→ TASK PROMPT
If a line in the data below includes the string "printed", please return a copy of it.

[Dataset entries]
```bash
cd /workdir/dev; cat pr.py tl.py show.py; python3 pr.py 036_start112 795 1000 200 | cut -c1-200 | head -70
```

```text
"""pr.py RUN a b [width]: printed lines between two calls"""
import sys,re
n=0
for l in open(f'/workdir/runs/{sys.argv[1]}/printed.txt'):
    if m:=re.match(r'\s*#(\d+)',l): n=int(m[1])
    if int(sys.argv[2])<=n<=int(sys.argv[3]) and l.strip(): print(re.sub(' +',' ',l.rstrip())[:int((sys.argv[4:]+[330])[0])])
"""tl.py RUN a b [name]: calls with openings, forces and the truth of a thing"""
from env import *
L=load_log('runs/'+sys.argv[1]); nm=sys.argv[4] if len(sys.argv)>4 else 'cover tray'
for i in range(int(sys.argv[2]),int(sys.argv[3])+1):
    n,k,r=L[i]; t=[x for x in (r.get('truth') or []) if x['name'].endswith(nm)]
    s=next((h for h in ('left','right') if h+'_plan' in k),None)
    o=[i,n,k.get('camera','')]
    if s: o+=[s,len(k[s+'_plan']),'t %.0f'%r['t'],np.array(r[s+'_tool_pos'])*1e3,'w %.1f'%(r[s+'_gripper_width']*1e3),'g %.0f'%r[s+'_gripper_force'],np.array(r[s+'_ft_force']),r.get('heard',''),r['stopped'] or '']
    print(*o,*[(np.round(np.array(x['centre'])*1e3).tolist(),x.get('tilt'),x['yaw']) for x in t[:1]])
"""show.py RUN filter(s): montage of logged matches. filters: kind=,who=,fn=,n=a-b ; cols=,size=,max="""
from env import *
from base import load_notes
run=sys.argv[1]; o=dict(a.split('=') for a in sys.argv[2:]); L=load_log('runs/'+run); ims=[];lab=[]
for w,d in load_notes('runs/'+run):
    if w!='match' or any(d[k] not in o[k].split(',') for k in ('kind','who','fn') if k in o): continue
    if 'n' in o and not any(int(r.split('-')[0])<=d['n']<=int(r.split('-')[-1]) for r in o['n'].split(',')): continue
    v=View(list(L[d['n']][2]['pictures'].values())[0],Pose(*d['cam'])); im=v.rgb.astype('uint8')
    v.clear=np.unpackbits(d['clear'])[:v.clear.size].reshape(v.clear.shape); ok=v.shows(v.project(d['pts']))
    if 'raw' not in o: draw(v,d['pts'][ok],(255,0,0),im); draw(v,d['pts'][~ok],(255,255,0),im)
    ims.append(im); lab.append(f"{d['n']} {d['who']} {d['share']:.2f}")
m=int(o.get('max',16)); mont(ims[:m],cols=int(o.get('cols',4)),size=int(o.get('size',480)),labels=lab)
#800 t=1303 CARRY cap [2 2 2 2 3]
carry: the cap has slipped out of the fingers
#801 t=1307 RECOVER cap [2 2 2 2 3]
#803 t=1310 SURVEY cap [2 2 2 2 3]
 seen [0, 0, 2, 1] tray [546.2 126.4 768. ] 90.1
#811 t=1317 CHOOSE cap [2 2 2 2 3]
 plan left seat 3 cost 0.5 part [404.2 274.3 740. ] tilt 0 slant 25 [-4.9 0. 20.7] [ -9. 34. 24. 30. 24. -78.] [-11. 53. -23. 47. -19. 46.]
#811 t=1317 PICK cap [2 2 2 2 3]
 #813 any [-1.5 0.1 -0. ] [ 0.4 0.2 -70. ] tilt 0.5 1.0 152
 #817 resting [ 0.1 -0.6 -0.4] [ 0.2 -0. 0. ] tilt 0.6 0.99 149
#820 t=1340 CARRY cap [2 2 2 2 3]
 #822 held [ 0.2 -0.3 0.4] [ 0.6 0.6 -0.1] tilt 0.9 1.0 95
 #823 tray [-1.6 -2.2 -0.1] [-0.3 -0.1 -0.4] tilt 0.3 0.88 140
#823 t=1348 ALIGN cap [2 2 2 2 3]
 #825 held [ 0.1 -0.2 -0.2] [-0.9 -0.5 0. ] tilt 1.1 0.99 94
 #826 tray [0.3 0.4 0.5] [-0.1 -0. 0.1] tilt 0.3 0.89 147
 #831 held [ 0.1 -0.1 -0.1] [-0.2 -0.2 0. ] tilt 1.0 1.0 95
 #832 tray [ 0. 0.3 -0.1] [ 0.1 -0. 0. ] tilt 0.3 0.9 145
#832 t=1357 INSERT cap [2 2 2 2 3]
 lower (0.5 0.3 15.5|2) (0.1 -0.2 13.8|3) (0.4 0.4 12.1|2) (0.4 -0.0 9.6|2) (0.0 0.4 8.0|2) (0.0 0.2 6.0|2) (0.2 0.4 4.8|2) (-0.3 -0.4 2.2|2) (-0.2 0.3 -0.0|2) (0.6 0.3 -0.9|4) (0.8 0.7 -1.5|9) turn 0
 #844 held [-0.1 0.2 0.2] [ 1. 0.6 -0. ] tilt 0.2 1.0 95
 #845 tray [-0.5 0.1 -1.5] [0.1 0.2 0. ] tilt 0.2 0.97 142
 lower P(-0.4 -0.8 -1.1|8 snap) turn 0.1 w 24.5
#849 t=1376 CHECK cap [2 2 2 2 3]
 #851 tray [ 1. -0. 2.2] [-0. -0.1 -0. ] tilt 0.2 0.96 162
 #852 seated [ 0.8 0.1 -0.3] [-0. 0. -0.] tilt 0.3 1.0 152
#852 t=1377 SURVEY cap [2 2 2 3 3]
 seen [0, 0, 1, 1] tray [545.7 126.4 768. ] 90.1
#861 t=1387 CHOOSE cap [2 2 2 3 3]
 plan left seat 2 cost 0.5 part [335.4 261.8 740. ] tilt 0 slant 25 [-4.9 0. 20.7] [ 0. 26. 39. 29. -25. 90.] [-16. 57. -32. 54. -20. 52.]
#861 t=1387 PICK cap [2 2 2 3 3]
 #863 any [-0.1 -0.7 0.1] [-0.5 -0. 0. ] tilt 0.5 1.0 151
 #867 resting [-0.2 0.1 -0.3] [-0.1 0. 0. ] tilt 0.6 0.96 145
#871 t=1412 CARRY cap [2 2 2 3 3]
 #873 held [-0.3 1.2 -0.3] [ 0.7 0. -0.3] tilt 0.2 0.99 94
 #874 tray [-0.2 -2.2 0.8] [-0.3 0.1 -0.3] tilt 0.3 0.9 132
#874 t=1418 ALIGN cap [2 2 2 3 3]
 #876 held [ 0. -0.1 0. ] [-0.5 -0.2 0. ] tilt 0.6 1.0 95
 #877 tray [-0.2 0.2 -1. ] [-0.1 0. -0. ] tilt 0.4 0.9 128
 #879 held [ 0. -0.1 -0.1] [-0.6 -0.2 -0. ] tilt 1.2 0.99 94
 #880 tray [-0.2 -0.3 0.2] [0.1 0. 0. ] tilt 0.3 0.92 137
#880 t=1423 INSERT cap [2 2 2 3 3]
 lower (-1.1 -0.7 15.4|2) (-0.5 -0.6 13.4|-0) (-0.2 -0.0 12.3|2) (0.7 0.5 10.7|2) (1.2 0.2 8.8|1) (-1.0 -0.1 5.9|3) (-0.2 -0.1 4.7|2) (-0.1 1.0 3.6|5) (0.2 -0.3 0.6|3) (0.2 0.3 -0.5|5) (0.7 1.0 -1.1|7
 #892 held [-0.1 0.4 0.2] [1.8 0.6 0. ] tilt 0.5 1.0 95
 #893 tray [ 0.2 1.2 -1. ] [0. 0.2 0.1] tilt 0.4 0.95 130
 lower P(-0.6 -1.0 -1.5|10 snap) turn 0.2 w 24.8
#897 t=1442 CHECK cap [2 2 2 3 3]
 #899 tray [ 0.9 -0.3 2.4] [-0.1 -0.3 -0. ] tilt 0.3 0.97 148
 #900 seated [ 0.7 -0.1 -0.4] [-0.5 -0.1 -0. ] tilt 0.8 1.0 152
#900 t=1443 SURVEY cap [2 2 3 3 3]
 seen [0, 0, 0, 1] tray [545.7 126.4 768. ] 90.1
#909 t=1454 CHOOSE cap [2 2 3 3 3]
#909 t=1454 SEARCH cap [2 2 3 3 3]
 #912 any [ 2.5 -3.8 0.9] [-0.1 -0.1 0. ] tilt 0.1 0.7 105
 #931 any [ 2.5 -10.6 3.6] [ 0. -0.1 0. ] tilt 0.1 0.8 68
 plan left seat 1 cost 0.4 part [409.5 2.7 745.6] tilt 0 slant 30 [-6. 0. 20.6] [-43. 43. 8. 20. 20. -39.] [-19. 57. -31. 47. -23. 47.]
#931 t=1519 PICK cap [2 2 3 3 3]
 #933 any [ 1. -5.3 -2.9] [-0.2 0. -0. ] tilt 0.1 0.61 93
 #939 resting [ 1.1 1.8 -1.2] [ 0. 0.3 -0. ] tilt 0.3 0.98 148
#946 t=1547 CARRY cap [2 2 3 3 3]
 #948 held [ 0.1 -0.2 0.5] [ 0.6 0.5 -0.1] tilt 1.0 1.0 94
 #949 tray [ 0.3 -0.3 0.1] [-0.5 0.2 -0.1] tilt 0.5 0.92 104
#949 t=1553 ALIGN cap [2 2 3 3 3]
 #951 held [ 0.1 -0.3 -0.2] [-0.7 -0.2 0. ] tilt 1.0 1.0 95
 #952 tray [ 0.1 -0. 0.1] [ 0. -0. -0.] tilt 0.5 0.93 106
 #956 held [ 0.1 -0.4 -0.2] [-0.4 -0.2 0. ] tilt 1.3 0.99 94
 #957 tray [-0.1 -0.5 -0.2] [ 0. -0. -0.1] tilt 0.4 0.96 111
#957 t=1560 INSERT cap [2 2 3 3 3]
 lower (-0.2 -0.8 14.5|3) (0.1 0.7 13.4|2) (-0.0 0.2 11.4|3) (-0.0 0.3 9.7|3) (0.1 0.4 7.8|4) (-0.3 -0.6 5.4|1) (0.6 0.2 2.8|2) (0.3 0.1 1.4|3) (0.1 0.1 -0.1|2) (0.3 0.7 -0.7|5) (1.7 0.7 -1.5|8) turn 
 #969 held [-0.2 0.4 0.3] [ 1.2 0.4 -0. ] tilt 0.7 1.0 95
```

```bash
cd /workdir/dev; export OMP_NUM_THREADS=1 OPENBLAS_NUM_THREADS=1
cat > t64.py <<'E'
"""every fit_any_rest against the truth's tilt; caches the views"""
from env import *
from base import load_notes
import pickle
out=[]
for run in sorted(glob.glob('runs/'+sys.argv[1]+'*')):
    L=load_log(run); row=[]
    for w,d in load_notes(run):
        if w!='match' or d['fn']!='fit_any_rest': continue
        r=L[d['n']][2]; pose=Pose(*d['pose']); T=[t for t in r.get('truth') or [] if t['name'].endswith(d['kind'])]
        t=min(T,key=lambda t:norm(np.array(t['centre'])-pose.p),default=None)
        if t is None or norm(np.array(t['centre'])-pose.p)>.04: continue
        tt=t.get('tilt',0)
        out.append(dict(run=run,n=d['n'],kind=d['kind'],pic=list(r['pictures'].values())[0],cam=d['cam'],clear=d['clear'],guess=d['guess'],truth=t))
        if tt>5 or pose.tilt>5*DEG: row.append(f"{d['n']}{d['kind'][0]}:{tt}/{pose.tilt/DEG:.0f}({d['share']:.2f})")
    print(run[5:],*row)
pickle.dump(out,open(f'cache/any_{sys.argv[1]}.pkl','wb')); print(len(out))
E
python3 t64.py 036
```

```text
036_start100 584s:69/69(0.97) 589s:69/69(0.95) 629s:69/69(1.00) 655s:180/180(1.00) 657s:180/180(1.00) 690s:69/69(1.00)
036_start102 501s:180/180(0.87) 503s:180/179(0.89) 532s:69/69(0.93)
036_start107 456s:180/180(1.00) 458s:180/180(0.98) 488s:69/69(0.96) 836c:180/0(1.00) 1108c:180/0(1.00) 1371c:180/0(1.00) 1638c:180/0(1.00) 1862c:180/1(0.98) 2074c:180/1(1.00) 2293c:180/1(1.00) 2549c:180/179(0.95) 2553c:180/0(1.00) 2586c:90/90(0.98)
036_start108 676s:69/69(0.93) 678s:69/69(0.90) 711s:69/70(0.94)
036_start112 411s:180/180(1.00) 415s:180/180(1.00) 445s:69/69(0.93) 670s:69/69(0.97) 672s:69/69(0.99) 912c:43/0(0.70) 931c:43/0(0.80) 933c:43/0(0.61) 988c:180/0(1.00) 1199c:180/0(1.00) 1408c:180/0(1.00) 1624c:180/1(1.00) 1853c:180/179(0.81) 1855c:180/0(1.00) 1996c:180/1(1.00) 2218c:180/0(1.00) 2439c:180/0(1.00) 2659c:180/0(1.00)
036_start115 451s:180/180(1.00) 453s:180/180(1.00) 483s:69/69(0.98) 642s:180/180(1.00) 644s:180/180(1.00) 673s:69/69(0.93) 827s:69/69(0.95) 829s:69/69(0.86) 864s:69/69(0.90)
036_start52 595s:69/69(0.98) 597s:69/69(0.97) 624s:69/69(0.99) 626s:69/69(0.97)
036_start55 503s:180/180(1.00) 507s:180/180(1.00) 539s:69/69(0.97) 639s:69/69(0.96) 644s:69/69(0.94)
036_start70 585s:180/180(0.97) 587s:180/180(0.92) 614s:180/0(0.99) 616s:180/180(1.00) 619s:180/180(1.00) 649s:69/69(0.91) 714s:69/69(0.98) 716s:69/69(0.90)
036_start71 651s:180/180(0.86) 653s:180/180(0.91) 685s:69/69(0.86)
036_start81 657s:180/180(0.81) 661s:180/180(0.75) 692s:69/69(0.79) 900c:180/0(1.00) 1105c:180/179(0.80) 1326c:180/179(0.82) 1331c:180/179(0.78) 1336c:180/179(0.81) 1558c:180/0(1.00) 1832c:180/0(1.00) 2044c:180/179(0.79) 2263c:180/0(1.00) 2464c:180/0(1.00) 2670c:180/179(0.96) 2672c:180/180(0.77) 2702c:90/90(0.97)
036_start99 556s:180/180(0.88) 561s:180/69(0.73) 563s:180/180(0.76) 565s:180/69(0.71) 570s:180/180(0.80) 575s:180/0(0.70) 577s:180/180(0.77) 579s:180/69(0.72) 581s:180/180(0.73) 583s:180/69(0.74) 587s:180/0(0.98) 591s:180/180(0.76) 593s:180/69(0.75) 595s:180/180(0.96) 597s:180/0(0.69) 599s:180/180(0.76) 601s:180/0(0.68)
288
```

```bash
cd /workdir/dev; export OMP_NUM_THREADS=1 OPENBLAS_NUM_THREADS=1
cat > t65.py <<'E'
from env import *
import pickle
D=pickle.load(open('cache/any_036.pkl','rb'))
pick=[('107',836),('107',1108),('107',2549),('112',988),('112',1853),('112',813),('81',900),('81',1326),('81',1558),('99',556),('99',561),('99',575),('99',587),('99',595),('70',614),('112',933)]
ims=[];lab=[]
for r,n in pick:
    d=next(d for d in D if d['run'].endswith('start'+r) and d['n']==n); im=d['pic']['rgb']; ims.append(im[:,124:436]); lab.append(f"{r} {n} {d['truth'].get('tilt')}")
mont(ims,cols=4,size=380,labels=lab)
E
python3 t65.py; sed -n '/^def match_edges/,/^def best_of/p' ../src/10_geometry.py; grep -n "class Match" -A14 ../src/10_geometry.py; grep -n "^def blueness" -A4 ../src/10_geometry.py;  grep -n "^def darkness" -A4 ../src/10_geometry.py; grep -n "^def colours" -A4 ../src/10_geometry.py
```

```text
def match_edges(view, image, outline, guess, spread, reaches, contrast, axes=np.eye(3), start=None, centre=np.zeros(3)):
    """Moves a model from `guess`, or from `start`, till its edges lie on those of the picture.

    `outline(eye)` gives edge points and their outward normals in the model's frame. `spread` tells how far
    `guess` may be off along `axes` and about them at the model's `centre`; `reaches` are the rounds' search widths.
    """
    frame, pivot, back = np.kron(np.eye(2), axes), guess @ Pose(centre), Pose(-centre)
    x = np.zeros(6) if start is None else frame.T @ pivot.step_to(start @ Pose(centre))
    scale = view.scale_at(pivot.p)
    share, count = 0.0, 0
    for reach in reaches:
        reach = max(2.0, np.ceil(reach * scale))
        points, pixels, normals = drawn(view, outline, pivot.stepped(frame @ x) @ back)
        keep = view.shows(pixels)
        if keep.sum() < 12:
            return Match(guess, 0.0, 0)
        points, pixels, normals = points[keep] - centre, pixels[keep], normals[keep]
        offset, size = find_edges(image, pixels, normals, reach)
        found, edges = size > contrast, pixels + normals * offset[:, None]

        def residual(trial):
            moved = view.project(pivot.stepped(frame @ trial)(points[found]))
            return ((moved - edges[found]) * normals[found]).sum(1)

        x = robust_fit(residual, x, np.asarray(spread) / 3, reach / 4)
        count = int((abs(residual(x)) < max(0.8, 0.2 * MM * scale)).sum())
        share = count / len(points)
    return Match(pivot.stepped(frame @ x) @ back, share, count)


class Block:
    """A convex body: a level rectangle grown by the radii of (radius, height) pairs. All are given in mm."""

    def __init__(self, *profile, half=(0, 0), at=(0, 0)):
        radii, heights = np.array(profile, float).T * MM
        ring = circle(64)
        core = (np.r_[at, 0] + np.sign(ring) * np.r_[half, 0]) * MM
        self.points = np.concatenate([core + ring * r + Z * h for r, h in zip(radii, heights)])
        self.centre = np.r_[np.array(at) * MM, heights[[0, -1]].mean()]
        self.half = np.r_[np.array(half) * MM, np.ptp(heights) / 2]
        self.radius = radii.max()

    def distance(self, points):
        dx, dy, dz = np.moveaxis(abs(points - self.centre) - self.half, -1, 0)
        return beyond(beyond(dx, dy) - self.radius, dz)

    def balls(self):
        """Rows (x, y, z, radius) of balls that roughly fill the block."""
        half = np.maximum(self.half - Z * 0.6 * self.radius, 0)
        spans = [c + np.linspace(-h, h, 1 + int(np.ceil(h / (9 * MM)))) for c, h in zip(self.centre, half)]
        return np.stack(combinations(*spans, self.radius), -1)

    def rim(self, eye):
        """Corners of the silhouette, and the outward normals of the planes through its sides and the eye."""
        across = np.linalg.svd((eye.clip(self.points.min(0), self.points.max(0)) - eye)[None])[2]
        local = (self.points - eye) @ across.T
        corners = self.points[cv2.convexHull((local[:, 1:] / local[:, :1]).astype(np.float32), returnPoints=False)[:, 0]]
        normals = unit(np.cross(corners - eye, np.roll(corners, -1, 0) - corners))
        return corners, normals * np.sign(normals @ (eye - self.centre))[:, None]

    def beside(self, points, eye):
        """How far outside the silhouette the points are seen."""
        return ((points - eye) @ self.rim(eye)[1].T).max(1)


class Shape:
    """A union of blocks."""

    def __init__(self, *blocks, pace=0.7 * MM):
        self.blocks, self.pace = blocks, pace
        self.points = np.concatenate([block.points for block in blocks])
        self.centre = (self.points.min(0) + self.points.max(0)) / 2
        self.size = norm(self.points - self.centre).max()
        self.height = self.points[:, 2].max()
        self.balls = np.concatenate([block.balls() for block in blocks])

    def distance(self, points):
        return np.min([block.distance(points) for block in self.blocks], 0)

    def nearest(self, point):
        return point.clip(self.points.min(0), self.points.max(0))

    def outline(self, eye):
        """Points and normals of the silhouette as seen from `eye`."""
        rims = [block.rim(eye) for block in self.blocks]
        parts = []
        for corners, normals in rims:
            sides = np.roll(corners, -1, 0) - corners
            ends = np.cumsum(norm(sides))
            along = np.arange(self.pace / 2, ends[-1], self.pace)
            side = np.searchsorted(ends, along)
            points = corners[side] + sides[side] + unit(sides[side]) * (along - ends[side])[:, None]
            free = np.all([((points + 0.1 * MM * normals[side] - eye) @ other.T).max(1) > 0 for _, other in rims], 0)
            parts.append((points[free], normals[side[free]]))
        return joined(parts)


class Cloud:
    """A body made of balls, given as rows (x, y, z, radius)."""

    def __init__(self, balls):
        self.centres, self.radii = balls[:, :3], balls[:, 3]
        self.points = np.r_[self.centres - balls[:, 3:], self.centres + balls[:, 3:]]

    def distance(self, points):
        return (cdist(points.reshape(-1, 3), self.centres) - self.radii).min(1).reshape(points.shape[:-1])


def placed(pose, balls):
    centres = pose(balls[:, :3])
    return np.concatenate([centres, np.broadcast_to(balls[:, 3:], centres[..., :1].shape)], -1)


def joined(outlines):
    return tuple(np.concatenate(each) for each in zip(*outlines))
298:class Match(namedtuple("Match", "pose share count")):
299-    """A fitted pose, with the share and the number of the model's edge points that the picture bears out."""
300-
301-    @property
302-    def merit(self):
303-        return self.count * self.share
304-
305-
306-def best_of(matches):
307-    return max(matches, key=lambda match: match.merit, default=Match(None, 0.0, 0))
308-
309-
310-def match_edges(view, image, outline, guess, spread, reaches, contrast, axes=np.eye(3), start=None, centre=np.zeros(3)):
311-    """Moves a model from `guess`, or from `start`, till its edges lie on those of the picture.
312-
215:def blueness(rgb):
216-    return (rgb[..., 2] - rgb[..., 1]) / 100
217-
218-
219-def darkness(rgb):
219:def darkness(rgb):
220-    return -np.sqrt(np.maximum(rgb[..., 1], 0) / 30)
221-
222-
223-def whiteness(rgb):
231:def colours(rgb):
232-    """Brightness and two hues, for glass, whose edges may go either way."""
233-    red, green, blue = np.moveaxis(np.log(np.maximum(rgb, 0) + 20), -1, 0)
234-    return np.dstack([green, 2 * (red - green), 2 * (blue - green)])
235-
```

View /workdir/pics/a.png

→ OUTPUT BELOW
"""pr.py RUN a b [width]: printed lines between two calls"""
for l in open(f'/workdir/runs/{sys.argv[1]}/printed.txt'):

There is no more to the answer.